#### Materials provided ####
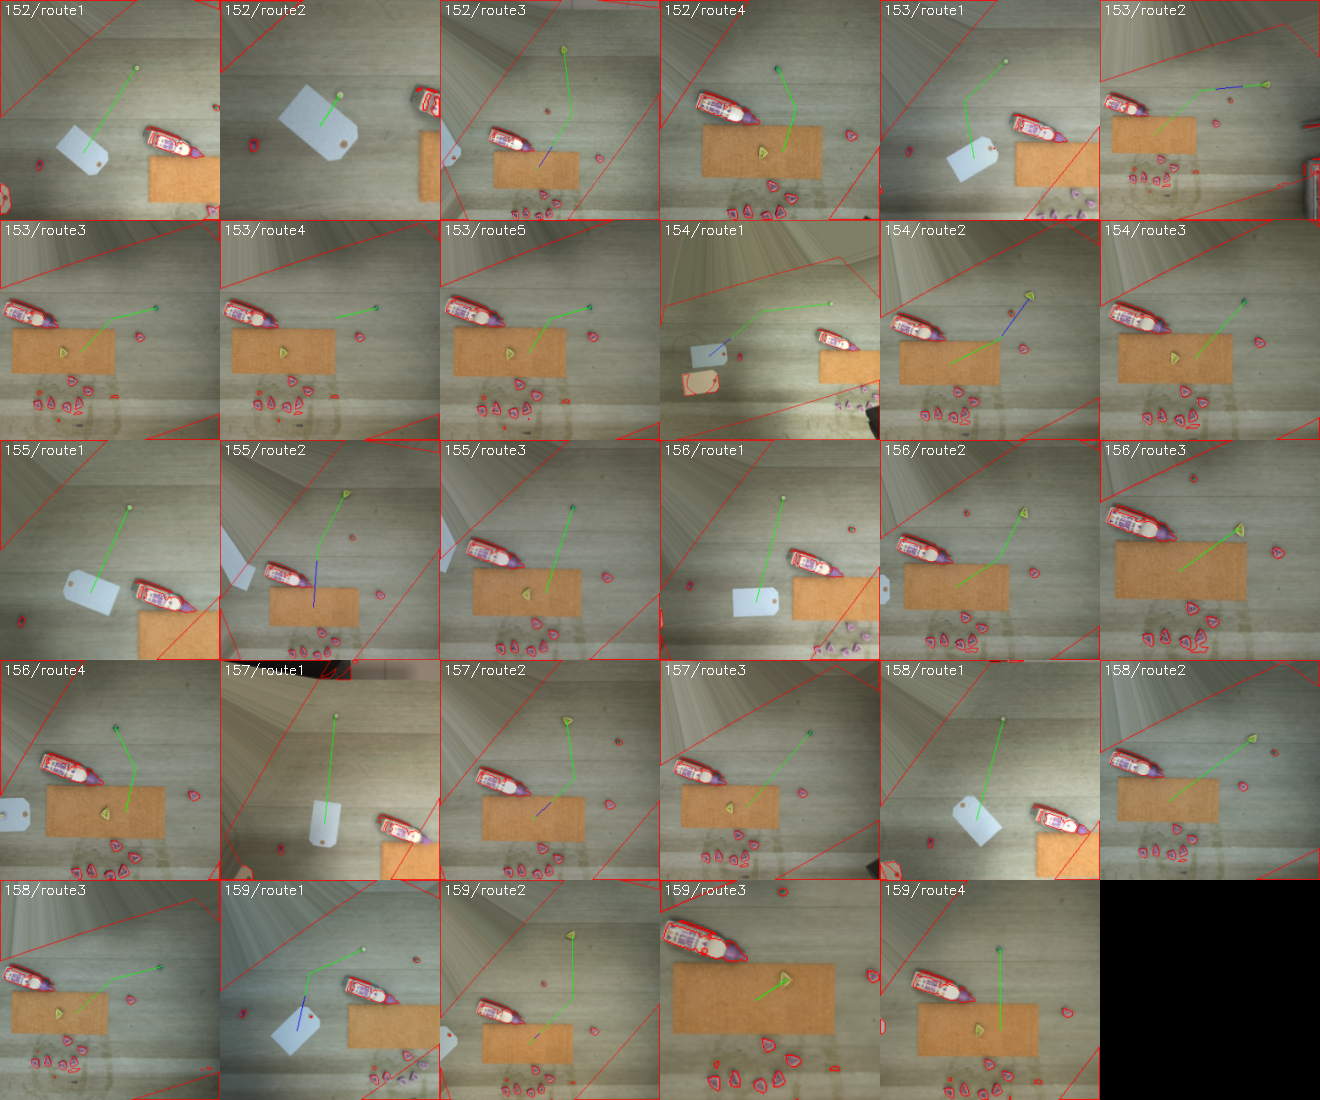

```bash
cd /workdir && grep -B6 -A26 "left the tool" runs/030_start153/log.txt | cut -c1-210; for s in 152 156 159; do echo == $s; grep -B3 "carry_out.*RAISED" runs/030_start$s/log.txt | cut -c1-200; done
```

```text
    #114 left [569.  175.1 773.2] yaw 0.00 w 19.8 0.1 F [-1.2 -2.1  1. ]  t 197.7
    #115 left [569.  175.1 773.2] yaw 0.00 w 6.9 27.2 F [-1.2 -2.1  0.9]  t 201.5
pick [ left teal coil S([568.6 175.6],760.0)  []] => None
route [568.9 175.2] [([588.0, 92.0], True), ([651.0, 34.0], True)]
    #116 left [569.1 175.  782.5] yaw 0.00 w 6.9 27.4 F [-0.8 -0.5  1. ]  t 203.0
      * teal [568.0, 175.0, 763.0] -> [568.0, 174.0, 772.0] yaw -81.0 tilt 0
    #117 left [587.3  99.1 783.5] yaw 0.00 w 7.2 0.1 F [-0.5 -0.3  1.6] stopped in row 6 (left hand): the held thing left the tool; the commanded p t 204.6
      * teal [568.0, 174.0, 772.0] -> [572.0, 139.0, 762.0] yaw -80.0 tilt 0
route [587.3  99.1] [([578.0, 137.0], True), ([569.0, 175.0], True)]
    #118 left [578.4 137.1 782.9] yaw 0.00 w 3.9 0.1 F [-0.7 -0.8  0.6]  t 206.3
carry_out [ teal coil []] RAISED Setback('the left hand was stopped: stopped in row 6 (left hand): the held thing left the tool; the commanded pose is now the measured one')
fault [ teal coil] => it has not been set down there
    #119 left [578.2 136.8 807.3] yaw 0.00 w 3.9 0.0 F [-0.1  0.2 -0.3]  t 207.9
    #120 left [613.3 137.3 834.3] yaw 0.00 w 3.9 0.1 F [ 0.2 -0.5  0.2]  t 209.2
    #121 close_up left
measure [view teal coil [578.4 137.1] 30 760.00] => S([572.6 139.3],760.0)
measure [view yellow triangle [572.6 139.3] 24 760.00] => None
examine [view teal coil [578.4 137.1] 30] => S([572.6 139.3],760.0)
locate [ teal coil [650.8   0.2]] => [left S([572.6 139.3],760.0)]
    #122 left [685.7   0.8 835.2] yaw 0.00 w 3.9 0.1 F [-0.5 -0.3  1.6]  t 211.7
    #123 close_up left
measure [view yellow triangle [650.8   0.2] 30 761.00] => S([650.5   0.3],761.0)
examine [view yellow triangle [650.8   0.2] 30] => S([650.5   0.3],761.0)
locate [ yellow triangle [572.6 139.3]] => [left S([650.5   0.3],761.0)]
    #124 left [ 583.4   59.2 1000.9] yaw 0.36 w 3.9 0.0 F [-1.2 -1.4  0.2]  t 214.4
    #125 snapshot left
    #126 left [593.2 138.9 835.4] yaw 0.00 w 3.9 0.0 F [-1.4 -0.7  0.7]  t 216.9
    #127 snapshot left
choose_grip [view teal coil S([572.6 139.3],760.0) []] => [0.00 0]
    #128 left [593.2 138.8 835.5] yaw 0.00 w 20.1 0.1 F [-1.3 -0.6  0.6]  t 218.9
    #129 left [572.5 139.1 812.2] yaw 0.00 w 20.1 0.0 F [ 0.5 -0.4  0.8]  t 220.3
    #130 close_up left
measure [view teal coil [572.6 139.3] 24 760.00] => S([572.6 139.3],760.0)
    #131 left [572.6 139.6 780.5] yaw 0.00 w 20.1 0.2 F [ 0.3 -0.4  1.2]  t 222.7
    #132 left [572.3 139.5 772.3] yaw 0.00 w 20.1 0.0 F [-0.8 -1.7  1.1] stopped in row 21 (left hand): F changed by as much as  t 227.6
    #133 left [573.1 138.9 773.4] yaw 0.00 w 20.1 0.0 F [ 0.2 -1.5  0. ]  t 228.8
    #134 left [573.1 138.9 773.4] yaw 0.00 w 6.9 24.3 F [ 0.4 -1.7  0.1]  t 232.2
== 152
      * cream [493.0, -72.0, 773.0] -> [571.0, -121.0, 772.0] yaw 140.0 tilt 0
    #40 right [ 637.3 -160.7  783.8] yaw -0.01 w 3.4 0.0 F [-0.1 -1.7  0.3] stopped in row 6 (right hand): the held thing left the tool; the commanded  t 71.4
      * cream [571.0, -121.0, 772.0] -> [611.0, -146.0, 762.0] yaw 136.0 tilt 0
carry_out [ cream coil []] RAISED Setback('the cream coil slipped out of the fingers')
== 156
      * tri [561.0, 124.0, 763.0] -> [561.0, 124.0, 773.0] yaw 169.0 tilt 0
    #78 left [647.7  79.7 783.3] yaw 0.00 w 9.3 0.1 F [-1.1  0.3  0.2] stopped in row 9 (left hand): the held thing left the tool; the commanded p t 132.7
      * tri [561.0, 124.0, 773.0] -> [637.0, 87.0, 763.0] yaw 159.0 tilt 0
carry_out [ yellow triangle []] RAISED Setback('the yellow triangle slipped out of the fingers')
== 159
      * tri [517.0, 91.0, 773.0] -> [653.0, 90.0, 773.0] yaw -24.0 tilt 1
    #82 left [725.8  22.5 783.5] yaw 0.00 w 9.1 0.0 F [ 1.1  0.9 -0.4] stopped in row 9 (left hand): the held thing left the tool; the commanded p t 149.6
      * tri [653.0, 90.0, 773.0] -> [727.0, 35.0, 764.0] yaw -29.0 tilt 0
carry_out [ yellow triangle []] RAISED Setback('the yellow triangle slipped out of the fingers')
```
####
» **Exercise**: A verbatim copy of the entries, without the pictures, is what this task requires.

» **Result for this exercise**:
```bash
cd /workdir && grep -B6 -A26 "left the tool" runs/030_start153/log.txt | cut -c1-210; for s in 152 156 159; do echo == $s; grep -B3 "carry_out.*RAISED" runs/030_start$s/log.txt | cut -c1-200; done
```

```text
    #114 left [569.  175.1 773.2] yaw 0.00 w 19.8 0.1 F [-1.2 -2.1  1. ]  t 197.7
    #115 left [569.  175.1 773.2] yaw 0.00 w 6.9 27.2 F [-1.2 -2.1  0.9]  t 201.5
pick [ left teal coil S([568.6 175.6],760.0)  []] => None
route [568.9 175.2] [([588.0, 92.0], True), ([651.0, 34.0], True)]
    #116 left [569.1 175.  782.5] yaw 0.00 w 6.9 27.4 F [-0.8 -0.5  1. ]  t 203.0
      * teal [568.0, 175.0, 763.0] -> [568.0, 174.0, 772.0] yaw -81.0 tilt 0
    #117 left [587.3  99.1 783.5] yaw 0.00 w 7.2 0.1 F [-0.5 -0.3  1.6] stopped in row 6 (left hand): the held thing left the tool; the commanded p t 204.6
      * teal [568.0, 174.0, 772.0] -> [572.0, 139.0, 762.0] yaw -80.0 tilt 0
route [587.3  99.1] [([578.0, 137.0], True), ([569.0, 175.0], True)]
    #118 left [578.4 137.1 782.9] yaw 0.00 w 3.9 0.1 F [-0.7 -0.8  0.6]  t 206.3
carry_out [ teal coil []] RAISED Setback('the left hand was stopped: stopped in row 6 (left hand): the held thing left the tool; the commanded pose is now the measured one')
fault [ teal coil] => it has not been set down there
    #119 left [578.2 136.8 807.3] yaw 0.00 w 3.9 0.0 F [-0.1  0.2 -0.3]  t 207.9
    #120 left [613.3 137.3 834.3] yaw 0.00 w 3.9 0.1 F [ 0.2 -0.5  0.2]  t 209.2
    #121 close_up left
measure [view teal coil [578.4 137.1] 30 760.00] => S([572.6 139.3],760.0)
measure [view yellow triangle [572.6 139.3] 24 760.00] => None
examine [view teal coil [578.4 137.1] 30] => S([572.6 139.3],760.0)
locate [ teal coil [650.8   0.2]] => [left S([572.6 139.3],760.0)]
    #122 left [685.7   0.8 835.2] yaw 0.00 w 3.9 0.1 F [-0.5 -0.3  1.6]  t 211.7
    #123 close_up left
measure [view yellow triangle [650.8   0.2] 30 761.00] => S([650.5   0.3],761.0)
examine [view yellow triangle [650.8   0.2] 30] => S([650.5   0.3],761.0)
locate [ yellow triangle [572.6 139.3]] => [left S([650.5   0.3],761.0)]
    #124 left [ 583.4   59.2 1000.9] yaw 0.36 w 3.9 0.0 F [-1.2 -1.4  0.2]  t 214.4
    #125 snapshot left
    #126 left [593.2 138.9 835.4] yaw 0.00 w 3.9 0.0 F [-1.4 -0.7  0.7]  t 216.9
    #127 snapshot left
choose_grip [view teal coil S([572.6 139.3],760.0) []] => [0.00 0]
    #128 left [593.2 138.8 835.5] yaw 0.00 w 20.1 0.1 F [-1.3 -0.6  0.6]  t 218.9
    #129 left [572.5 139.1 812.2] yaw 0.00 w 20.1 0.0 F [ 0.5 -0.4  0.8]  t 220.3
    #130 close_up left
measure [view teal coil [572.6 139.3] 24 760.00] => S([572.6 139.3],760.0)
    #131 left [572.6 139.6 780.5] yaw 0.00 w 20.1 0.2 F [ 0.3 -0.4  1.2]  t 222.7
    #132 left [572.3 139.5 772.3] yaw 0.00 w 20.1 0.0 F [-0.8 -1.7  1.1] stopped in row 21 (left hand): F changed by as much as  t 227.6
    #133 left [573.1 138.9 773.4] yaw 0.00 w 20.1 0.0 F [ 0.2 -1.5  0. ]  t 228.8
    #134 left [573.1 138.9 773.4] yaw 0.00 w 6.9 24.3 F [ 0.4 -1.7  0.1]  t 232.2
== 152
      * cream [493.0, -72.0, 773.0] -> [571.0, -121.0, 772.0] yaw 140.0 tilt 0
    #40 right [ 637.3 -160.7  783.8] yaw -0.01 w 3.4 0.0 F [-0.1 -1.7  0.3] stopped in row 6 (right hand): the held thing left the tool; the commanded  t 71.4
      * cream [571.0, -121.0, 772.0] -> [611.0, -146.0, 762.0] yaw 136.0 tilt 0
carry_out [ cream coil []] RAISED Setback('the cream coil slipped out of the fingers')
== 156
      * tri [561.0, 124.0, 763.0] -> [561.0, 124.0, 773.0] yaw 169.0 tilt 0
    #78 left [647.7  79.7 783.3] yaw 0.00 w 9.3 0.1 F [-1.1  0.3  0.2] stopped in row 9 (left hand): the held thing left the tool; the commanded p t 132.7
      * tri [561.0, 124.0, 773.0] -> [637.0, 87.0, 763.0] yaw 159.0 tilt 0
carry_out [ yellow triangle []] RAISED Setback('the yellow triangle slipped out of the fingers')
== 159
      * tri [517.0, 91.0, 773.0] -> [653.0, 90.0, 773.0] yaw -24.0 tilt 1
    #82 left [725.8  22.5 783.5] yaw 0.00 w 9.1 0.0 F [ 1.1  0.9 -0.4] stopped in row 9 (left hand): the held thing left the tool; the commanded p t 149.6
      * tri [653.0, 90.0, 773.0] -> [727.0, 35.0, 764.0] yaw -29.0 tilt 0
carry_out [ yellow triangle []] RAISED Setback('the yellow triangle slipped out of the fingers')
```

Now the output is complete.